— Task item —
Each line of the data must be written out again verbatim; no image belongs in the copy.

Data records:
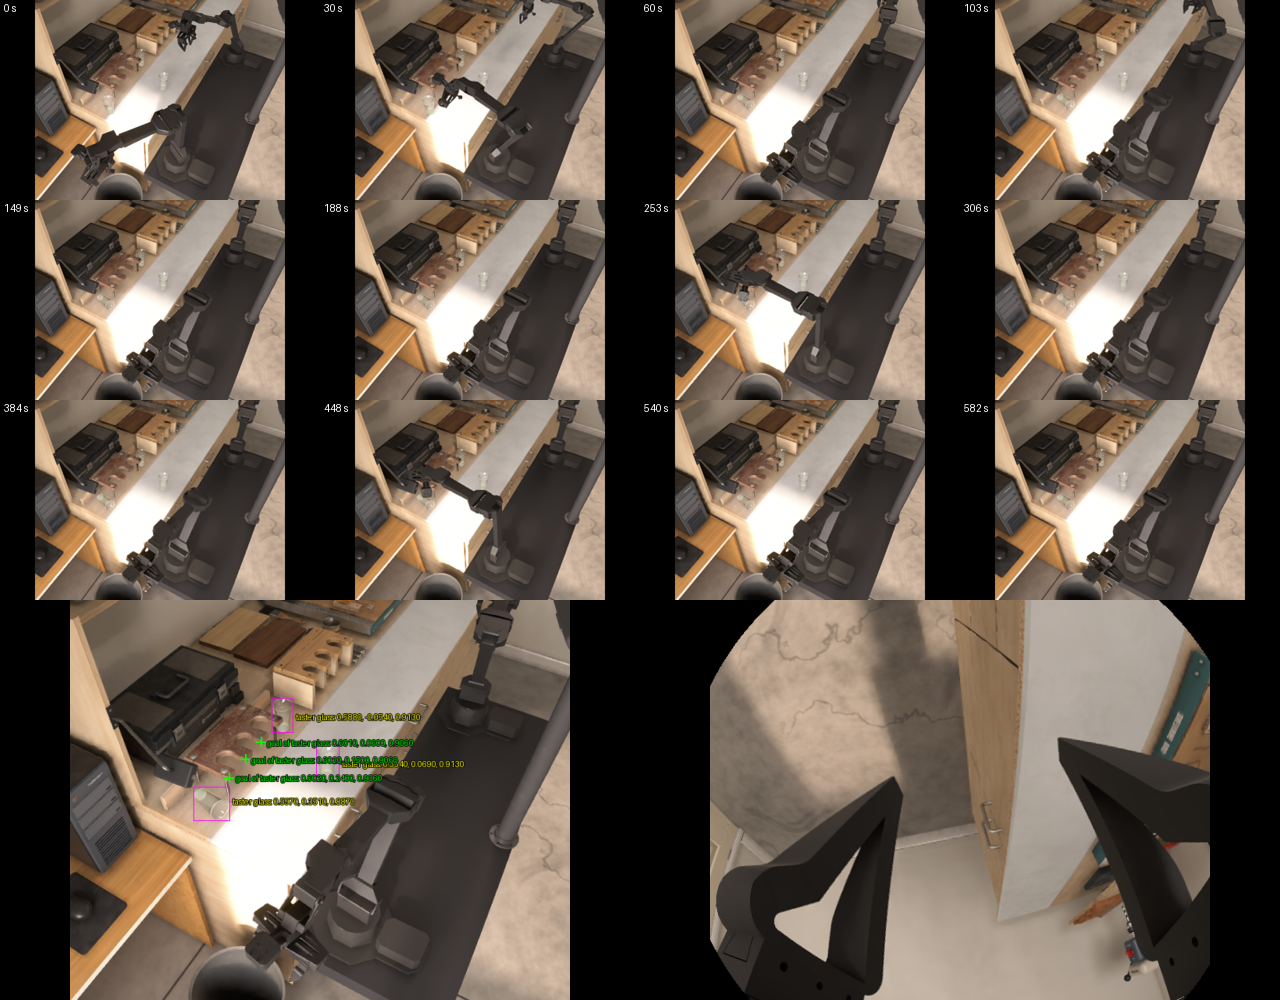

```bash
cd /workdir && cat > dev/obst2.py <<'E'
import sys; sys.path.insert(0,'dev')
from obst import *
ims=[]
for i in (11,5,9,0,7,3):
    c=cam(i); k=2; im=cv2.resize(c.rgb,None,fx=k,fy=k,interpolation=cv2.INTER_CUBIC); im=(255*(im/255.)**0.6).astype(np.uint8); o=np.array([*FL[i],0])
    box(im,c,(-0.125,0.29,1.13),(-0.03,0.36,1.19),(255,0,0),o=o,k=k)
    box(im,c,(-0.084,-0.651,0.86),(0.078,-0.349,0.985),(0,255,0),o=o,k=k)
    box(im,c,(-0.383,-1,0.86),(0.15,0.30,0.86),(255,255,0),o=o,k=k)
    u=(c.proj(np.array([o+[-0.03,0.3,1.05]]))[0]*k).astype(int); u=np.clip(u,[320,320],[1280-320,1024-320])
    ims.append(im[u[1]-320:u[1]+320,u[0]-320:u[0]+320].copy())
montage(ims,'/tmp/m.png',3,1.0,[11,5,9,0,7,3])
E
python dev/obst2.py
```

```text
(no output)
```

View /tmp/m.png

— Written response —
```bash
cd /workdir && cat > dev/obst2.py <<'E'
import sys; sys.path.insert(0,'dev')
from obst import *
ims=[]
for i in (11,5,9,0,7,3):
    c=cam(i); k=2; im=cv2.resize(c.rgb,None,fx=k,fy=k,interpolation=cv2.INTER_CUBIC); im=(255*(im/255.)**0.6).astype(np.uint8); o=np.array([*FL[i],0])
    box(im,c,(-0.125,0.29,1.13),(-0.03,0.36,1.19),(255,0,0),o=o,k=k)
    box(im,c,(-0.084,-0.651,0.86),(0.078,-0.349,0.985),(0,255,0),o=o,k=k)
    box(im,c,(-0.383,-1,0.86),(0.15,0.30,0.86),(255,255,0),o=o,k=k)
    u=(c.proj(np.array([o+[-0.03,0.3,1.05]]))[0]*k).astype(int); u=np.clip(u,[320,320],[1280-320,1024-320])
    ims.append(im[u[1]-320:u[1]+320,u[0]-320:u[0]+320].copy())
montage(ims,'/tmp/m.png',3,1.0,[11,5,9,0,7,3])
E
python dev/obst2.py
```

```text
(no output)
```

View /tmp/m.png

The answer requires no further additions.